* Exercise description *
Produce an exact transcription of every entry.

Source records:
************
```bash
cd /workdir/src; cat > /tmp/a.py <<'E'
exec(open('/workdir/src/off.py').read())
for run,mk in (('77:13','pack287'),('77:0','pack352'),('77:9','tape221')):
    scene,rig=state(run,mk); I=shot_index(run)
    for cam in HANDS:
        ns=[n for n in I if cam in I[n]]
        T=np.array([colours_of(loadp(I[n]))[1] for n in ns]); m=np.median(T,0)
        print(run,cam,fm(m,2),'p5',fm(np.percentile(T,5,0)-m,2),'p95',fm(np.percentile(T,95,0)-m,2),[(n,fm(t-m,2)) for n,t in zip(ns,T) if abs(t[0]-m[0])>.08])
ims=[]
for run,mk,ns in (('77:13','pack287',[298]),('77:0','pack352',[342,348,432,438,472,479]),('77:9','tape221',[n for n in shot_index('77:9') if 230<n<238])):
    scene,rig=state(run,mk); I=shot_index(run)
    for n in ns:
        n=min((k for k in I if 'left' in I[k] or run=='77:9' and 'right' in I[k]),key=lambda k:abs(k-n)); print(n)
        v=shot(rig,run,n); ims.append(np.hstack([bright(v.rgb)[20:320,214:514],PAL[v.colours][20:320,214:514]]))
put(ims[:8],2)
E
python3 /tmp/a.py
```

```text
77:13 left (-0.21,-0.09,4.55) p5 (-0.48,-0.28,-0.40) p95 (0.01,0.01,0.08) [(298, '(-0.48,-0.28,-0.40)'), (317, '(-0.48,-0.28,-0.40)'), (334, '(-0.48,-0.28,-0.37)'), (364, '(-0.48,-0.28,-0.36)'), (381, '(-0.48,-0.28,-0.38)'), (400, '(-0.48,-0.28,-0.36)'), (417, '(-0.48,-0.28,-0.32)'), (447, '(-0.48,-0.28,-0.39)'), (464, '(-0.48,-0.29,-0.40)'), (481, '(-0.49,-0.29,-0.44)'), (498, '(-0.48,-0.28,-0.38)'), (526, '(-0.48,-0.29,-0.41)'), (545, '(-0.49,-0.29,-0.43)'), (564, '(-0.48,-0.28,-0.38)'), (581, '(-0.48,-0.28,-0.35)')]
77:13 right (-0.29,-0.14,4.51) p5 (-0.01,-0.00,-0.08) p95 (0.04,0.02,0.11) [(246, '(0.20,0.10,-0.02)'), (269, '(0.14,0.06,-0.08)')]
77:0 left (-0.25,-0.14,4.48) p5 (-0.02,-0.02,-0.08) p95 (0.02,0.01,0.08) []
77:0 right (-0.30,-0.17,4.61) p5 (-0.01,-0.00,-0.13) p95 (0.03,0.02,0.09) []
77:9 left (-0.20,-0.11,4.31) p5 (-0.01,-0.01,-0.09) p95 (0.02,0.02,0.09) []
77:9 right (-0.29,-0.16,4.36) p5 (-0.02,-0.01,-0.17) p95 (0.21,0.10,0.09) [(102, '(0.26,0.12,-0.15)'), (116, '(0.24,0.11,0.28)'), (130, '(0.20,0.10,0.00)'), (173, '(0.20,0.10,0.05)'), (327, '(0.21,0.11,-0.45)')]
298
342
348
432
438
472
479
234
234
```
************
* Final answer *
```bash
cd /workdir/src; cat > /tmp/a.py <<'E'
exec(open('/workdir/src/off.py').read())
for run,mk in (('77:13','pack287'),('77:0','pack352'),('77:9','tape221')):
    scene,rig=state(run,mk); I=shot_index(run)
    for cam in HANDS:
        ns=[n for n in I if cam in I[n]]
        T=np.array([colours_of(loadp(I[n]))[1] for n in ns]); m=np.median(T,0)
        print(run,cam,fm(m,2),'p5',fm(np.percentile(T,5,0)-m,2),'p95',fm(np.percentile(T,95,0)-m,2),[(n,fm(t-m,2)) for n,t in zip(ns,T) if abs(t[0]-m[0])>.08])
ims=[]
for run,mk,ns in (('77:13','pack287',[298]),('77:0','pack352',[342,348,432,438,472,479]),('77:9','tape221',[n for n in shot_index('77:9') if 230<n<238])):
    scene,rig=state(run,mk); I=shot_index(run)
    for n in ns:
        n=min((k for k in I if 'left' in I[k] or run=='77:9' and 'right' in I[k]),key=lambda k:abs(k-n)); print(n)
        v=shot(rig,run,n); ims.append(np.hstack([bright(v.rgb)[20:320,214:514],PAL[v.colours][20:320,214:514]]))
put(ims[:8],2)
E
python3 /tmp/a.py
```

```text
77:13 left (-0.21,-0.09,4.55) p5 (-0.48,-0.28,-0.40) p95 (0.01,0.01,0.08) [(298, '(-0.48,-0.28,-0.40)'), (317, '(-0.48,-0.28,-0.40)'), (334, '(-0.48,-0.28,-0.37)'), (364, '(-0.48,-0.28,-0.36)'), (381, '(-0.48,-0.28,-0.38)'), (400, '(-0.48,-0.28,-0.36)'), (417, '(-0.48,-0.28,-0.32)'), (447, '(-0.48,-0.28,-0.39)'), (464, '(-0.48,-0.29,-0.40)'), (481, '(-0.49,-0.29,-0.44)'), (498, '(-0.48,-0.28,-0.38)'), (526, '(-0.48,-0.29,-0.41)'), (545, '(-0.49,-0.29,-0.43)'), (564, '(-0.48,-0.28,-0.38)'), (581, '(-0.48,-0.28,-0.35)')]
77:13 right (-0.29,-0.14,4.51) p5 (-0.01,-0.00,-0.08) p95 (0.04,0.02,0.11) [(246, '(0.20,0.10,-0.02)'), (269, '(0.14,0.06,-0.08)')]
77:0 left (-0.25,-0.14,4.48) p5 (-0.02,-0.02,-0.08) p95 (0.02,0.01,0.08) []
77:0 right (-0.30,-0.17,4.61) p5 (-0.01,-0.00,-0.13) p95 (0.03,0.02,0.09) []
77:9 left (-0.20,-0.11,4.31) p5 (-0.01,-0.01,-0.09) p95 (0.02,0.02,0.09) []
77:9 right (-0.29,-0.16,4.36) p5 (-0.02,-0.01,-0.17) p95 (0.21,0.10,0.09) [(102, '(0.26,0.12,-0.15)'), (116, '(0.24,0.11,0.28)'), (130, '(0.20,0.10,0.00)'), (173, '(0.20,0.10,0.05)'), (327, '(0.21,0.11,-0.45)')]
298
342
348
432
438
472
479
234
234
```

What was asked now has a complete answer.